My son recently served me a meal of spatchcocked (butterflied) chicken. It was sensational, crisp and juicy. “Butterflied is the only way I roast a whole bird any more,” he told me.

Then I watched as he made brownies. His recipe was more complex than mine, and he spent longer on the process. They were addictive, moist in the middle. Better than mine.

That good food and my son’s attentiveness reminded me that good science makes better cooks. It also reminded me of professional cooking school in Vancouver back in the early 1980s, when one of my chefs chastised me. “You are asking the wrong question at this point, mademoiselle,” he said. “For now, ask how, not why. ”

But how and why in the kitchen are inextricably linked to becoming a better cook. So here are my Top 10 + 1 “how and why” food books, in random order. First we eat, then we read, and eat again.

  1. The Food Lab: Better Home Cooking Through Science, by J. Kenji López-Alt.

A doorstopper loaded with photographs and high-results recipes, dense with practical applied science from an MIT engineering geek who loves cooking.

  • The New Making of a Cook, by Madeleine Kamman

The bible, starters to sweets, for a generation of professional chefs. Kamman, a Michelin-trained chef, blended science with an impeccable palate and technique.

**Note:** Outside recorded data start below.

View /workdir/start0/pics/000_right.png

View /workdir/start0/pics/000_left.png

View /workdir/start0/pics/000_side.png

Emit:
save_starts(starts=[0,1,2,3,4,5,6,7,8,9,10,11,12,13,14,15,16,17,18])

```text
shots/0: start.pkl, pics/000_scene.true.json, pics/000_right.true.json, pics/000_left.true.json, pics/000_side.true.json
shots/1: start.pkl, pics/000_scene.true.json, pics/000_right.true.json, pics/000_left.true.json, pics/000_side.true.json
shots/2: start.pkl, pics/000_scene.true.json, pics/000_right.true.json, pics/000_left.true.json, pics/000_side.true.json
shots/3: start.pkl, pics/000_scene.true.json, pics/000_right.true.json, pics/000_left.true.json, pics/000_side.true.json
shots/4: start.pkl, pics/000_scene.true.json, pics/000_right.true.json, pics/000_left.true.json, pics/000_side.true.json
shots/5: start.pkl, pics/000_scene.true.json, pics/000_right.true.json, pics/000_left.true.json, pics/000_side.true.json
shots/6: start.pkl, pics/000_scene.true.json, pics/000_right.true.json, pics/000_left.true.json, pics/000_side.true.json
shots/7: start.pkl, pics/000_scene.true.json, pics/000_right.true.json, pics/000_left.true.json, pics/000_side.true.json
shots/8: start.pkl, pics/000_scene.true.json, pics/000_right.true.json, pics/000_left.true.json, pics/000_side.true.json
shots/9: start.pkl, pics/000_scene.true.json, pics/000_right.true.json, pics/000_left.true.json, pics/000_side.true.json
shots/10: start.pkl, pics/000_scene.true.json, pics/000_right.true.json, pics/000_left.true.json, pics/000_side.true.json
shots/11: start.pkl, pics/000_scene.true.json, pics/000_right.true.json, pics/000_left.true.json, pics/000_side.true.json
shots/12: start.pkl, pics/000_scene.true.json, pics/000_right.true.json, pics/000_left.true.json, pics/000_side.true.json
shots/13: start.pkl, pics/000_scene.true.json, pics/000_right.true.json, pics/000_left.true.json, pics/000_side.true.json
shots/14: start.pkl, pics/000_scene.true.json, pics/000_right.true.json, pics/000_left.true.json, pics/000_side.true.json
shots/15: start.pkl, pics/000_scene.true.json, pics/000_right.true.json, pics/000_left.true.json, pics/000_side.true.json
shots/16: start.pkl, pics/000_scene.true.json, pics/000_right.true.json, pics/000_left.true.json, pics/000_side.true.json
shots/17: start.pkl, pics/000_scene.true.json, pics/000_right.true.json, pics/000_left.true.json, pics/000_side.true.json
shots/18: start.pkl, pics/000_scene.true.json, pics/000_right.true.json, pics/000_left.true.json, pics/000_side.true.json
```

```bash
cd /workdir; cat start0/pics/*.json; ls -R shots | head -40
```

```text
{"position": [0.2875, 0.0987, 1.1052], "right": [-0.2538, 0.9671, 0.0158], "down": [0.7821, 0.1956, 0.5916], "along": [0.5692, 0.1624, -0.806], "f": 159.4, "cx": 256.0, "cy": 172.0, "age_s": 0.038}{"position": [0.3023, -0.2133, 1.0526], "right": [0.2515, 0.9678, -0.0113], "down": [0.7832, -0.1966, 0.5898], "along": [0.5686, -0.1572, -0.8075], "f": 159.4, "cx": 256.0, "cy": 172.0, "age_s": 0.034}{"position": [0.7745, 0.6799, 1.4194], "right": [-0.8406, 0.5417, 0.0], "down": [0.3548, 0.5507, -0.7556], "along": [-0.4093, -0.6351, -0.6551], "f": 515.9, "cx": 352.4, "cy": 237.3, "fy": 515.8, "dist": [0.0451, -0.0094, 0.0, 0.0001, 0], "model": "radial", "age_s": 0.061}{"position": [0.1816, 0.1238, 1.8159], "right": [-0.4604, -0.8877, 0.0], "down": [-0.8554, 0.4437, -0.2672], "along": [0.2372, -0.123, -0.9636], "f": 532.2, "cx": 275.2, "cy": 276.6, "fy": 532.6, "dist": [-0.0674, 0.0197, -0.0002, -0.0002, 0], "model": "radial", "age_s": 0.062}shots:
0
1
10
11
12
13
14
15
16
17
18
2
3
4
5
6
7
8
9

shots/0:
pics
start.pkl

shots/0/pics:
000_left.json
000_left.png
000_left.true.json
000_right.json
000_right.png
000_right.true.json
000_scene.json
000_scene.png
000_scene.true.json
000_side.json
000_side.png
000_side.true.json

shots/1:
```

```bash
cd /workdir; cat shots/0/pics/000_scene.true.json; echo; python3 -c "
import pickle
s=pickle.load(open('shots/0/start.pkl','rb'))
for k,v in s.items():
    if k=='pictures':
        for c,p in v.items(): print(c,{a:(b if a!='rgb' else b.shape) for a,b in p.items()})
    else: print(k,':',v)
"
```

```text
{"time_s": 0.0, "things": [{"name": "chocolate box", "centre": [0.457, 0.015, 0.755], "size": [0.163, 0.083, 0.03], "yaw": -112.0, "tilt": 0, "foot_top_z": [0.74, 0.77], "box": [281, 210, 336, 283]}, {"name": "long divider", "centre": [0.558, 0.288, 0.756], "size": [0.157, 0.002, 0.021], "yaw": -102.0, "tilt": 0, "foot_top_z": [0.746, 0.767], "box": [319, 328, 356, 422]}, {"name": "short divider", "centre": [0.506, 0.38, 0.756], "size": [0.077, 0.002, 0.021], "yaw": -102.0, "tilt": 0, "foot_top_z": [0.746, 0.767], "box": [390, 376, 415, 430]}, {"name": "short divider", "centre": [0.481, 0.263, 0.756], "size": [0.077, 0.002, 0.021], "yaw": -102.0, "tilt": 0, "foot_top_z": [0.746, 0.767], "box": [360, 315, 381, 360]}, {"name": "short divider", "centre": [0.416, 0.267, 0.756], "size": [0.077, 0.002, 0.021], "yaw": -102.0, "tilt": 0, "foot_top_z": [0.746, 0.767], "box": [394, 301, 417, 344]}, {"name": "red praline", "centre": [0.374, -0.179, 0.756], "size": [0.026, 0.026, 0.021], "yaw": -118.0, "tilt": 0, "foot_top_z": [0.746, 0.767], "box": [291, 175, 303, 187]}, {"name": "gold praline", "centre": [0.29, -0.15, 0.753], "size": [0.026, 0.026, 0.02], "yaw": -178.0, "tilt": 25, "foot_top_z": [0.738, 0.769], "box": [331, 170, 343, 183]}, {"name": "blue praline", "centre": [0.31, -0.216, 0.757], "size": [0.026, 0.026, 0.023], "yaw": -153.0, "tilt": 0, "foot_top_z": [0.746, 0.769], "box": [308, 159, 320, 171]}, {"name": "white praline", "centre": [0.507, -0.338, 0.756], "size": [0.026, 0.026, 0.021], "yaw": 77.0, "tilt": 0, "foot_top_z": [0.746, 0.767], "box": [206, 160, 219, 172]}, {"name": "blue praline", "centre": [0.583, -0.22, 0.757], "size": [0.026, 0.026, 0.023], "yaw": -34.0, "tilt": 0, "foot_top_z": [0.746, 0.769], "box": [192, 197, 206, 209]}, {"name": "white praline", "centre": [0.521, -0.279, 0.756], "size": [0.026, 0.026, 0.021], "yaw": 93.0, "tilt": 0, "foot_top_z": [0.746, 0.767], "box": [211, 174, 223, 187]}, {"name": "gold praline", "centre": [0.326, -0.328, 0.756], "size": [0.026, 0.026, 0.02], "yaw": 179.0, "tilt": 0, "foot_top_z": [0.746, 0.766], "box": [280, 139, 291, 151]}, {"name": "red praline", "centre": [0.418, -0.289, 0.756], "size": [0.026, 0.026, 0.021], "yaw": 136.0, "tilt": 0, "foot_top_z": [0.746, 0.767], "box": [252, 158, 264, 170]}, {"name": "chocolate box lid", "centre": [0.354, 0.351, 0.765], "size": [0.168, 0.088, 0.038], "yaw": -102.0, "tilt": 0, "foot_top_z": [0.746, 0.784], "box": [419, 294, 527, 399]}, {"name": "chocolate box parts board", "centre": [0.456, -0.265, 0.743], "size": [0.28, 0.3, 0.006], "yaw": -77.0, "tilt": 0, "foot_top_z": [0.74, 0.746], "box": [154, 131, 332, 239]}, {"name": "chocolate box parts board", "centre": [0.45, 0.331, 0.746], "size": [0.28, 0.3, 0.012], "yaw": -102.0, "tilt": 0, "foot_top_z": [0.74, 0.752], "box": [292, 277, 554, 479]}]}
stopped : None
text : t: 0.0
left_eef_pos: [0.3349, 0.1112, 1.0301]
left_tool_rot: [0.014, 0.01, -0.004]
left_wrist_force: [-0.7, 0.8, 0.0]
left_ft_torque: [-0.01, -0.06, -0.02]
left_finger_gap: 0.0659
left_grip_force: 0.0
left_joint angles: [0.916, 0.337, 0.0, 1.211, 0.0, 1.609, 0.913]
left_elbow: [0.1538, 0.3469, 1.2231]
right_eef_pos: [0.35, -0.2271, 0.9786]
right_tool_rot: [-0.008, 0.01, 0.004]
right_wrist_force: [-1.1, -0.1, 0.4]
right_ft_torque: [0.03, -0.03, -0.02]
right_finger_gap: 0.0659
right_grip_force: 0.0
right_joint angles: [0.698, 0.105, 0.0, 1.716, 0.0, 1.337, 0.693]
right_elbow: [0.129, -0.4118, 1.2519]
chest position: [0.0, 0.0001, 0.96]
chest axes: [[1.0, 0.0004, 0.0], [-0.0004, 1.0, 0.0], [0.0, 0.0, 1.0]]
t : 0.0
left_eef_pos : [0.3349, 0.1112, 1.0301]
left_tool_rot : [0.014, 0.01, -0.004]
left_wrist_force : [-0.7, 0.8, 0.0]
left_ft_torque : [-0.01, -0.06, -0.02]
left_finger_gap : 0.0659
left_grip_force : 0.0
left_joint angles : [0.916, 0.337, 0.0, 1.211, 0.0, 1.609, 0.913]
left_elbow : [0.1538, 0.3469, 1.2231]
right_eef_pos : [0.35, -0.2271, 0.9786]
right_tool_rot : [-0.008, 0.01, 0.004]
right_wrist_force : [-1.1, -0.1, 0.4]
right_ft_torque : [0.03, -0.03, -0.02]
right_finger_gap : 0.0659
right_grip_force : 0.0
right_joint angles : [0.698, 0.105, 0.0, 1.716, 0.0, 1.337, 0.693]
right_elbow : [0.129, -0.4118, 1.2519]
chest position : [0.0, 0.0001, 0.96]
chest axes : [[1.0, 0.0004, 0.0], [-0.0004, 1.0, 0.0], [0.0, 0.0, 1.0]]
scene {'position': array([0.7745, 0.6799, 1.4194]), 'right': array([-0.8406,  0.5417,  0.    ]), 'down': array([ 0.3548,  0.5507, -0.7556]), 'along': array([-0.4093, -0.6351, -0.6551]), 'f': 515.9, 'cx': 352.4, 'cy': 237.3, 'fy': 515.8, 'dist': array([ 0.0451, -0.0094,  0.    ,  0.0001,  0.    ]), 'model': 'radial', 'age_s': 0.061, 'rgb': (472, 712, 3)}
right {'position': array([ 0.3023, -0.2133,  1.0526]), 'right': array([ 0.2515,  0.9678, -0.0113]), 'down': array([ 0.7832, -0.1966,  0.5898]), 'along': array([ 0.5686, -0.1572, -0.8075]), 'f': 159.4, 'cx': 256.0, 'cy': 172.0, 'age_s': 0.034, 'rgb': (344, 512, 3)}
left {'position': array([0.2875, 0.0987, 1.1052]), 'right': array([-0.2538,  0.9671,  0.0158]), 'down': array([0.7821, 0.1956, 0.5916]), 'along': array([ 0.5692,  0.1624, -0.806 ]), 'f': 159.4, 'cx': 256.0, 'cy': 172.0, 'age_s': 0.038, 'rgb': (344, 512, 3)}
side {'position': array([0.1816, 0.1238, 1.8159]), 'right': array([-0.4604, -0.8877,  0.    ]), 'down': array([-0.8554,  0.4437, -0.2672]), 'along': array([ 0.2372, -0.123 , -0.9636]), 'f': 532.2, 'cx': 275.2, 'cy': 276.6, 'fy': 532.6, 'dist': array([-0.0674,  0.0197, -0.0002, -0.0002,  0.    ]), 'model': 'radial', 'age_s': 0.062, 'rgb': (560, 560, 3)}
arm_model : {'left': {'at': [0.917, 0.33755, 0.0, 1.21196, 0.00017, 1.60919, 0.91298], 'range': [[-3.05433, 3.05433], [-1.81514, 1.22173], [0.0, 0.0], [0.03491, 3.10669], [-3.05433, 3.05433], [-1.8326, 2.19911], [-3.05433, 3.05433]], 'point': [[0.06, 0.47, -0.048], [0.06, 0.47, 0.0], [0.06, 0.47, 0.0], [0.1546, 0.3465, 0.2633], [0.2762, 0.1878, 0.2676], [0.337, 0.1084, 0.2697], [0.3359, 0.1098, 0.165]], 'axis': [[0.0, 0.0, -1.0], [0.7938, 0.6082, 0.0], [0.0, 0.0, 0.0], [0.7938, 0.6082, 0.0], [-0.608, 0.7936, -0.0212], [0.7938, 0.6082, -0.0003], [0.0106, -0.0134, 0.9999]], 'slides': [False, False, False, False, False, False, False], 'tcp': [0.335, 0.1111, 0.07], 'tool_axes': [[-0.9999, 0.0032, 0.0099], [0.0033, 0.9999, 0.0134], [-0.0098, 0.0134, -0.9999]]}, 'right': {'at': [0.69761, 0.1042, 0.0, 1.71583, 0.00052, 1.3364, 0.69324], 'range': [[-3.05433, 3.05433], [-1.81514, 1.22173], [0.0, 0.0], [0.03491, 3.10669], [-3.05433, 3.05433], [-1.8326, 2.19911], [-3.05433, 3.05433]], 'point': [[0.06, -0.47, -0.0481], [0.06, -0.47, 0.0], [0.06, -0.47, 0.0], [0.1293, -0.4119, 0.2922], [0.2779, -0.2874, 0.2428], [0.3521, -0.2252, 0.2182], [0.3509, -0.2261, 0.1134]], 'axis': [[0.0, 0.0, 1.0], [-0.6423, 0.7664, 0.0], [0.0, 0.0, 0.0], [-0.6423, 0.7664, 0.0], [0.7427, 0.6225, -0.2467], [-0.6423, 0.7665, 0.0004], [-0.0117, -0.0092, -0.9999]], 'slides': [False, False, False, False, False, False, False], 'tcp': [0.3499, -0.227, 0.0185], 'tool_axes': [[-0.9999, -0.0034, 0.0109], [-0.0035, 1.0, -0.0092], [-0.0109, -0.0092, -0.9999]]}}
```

  • The New Best Recipe, by the editors of Cook’s Illustrated

Cook’s Illustrated tests a dish’s variables sixteen ways to Sunday to make the best possible version. A valuable, food-splattered resource, also starters to sweets.

  • Vegetarian Cooking for Everyone, by Deborah Madison.

The best vegetable-based book ever written. Creative, accessible, and just bloody delicious.  

  • CookWise: The Secrets of Cooking Revealed (The Hows and Whys of Successful Cooking with over 230 Great-Tasting Recipes), by Shirley O. Corriher

A gold mine from a food-and-science geek. “What This Recipe Shows” explains each dish’s ingredients, techniques, and culinary/scientific principles.

  • Tartine Bread, by Chad Robertson

Artisanal sourdough bread demystified: the complexities of exceptional breads with character, crumb, and crust. Learn to think in ratios and buy a good scale.

  • Charcuterie: The Craft of Salting, Smoking and Curing, by Michael Ruhlman and Brian Polcyn

Clear details and ratios for making the best links. Now you really need that scale.

  • The Art of Fermentation: An In-Depth Exploration of Essential Concepts and Process From Around the World, by Sandor Katz

From kraut, kimchi and kombucha to sourdough, this book will get you bubbling your own bacteria.

  • Batch: Over 200 Recipes, Tips and Techniques for a Well-Preserved Kitchen, by Joel McCharles and Dana Harrison

Canning, dehydrating, fermenting, cellaring, salting, smoking or infusing, organized by individual ingredients with myriad ways to transform each.

  1. Salt Heat Acid Fat: Mastering the Elements of Good Cooking by Samin Nosrat

Cook by the four tastes. Quirky illustrations and exuberant language.

11. On Food and Cooking: The Science and Lore of the Kitchen, by Harold McGee.

Hardcore science from a food geek. No recipes.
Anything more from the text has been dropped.